The professional diplomats, delighted, turned to what they did best, assembling in huge conferences, immaculate in their striped trousers, wing collars, and pince-nez, solemnly initialing pacts and protocols which were later signed, on their recommendation, by their governments. By the end of the 1920s plenipotentiaries had bound the Continent in a fantastic web of signed documents bearing waxed seals and streaming ribbons, documents which, had they been honored, would have kept the peace. Czechoslovakia, Yugoslavia, and Rumania were linked in the Little Entente. France was pledged to the defense of Poland; Italy to Yugoslavia, Albania, Hungary, and Austria. The climax was the cluster of pacts solemnized at Locarno, Switzerland, in 1925. Locarno guaranteed the German-French and German-Belgian frontiers and provided for the arbitration of any disputes between Germany on the one hand, and France, Belgium, Poland, and Czechoslovakia on the other. Finally, to assure the territorial integrity of the Czechs, France signed a separate treaty promising to declare war on Germany if the Germans violated Czechoslovakia’s borders. Italy and Britain joined in the mutual guarantee of peace in western Europe, and though British obligations were vague, Britain was already pledged to stand by France in any war.

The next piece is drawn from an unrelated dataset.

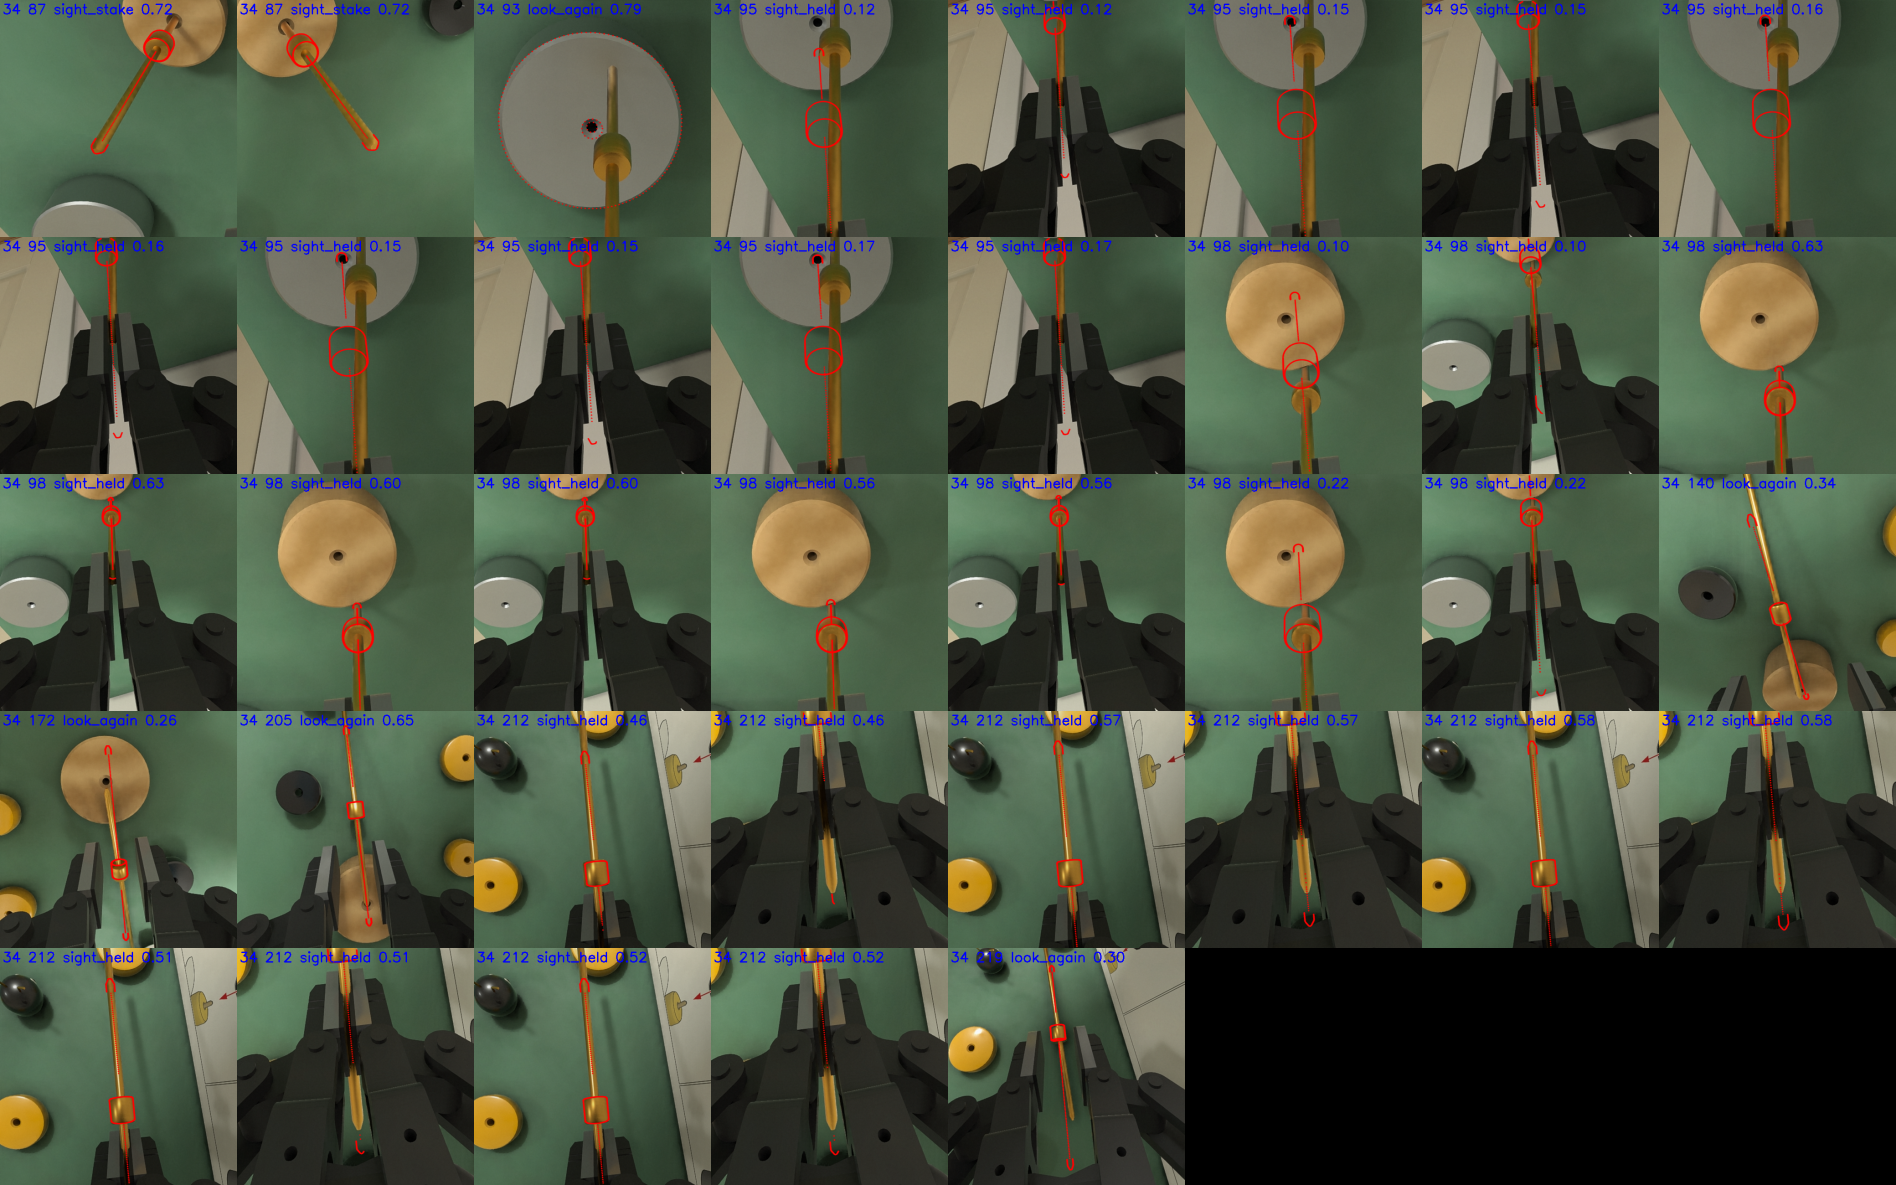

The Wilhelmstrasse had sent a delegation to Locarno. Its legates moved gracefully through the great halls, elegant and charming, clicking heels, kissing hands, and in the “spirit of Locarno,” as it was being hailed, added their signatures to the others on December 1, 1925. Foreign correspondents were baffled. Why were Germans there? These pacts were negotiated by nations with armies and navies. As a military power Germany had ceased to exist. The Treaty of Versailles had drawn the Junkers’ teeth. Their army, or Reichswehr, as it had been renamed, could not exceed 100,000 men, including officers. Even tiny Belgium outnumbered them. They were allowed no military aircraft, no General Staff, no conscription, and no manufacture of arms and munitions without written permission from the triumphant Allies. Their navy was restricted to six battleships, six light cruisers, twelve torpedo boats—and no submarines. Weimar Germany was forbidden fortification of her own frontiers, and a demilitarized buffer zone, the Rhineland, separated her from the French and Belgians. Violation of any of these provisions were to be regarded as a declaration of war, punishable by an Allied military occupation of the German republic. Thus manacled, the defeated country constituted a threat to no one. Her delegation, the inquiring newspapermen were told, had been invited to Locarno as a gracious gesture, a sign that the wounds of 1918 were healing.29
Veteran correspondents were skeptical. The foreign policies of great powers, they knew, are not guided by generosity. Nor were they in this instance. The fact was that the Germans had acquired their invitations by diplomatic blackmail. Versailles had stigmatized not one, but two great nations; the victors had turned their backs on both the defeated Second Reich, excluded from the peace conference, and the new Soviet Union, which in 1917 had taken Russia—then an Allied power, fighting Germany—out of the war. Walter Rathenau, a brilliant Weimar statesman, had seized his chance. Taking advantage of a Genoa conference at which European diplomats were discussing the economic prospects of the Continent, he had slipped away to meet a Bolshevik delegation at nearby Rapallo. Since the Russians had not participated in the 1919 peace settlement, they could join Germany in renouncing all war claims. Extensive agreements, signed at the same time, drew them closer together. Two months later, on June 24, 1922, Rathenau was murdered by right-wing German nationalists. But the Rapallo Treaty stood.30
The Allies had been shocked. They realized, for the first time, that the independent German government could make important commitments without their consent. Thus the invitation to Locarno. There, Rathenau’s successor, Gustav Stresemann, smoothly reassured them. Nervous Allied ministries were reminded that Germany was their shield against the Soviet Union.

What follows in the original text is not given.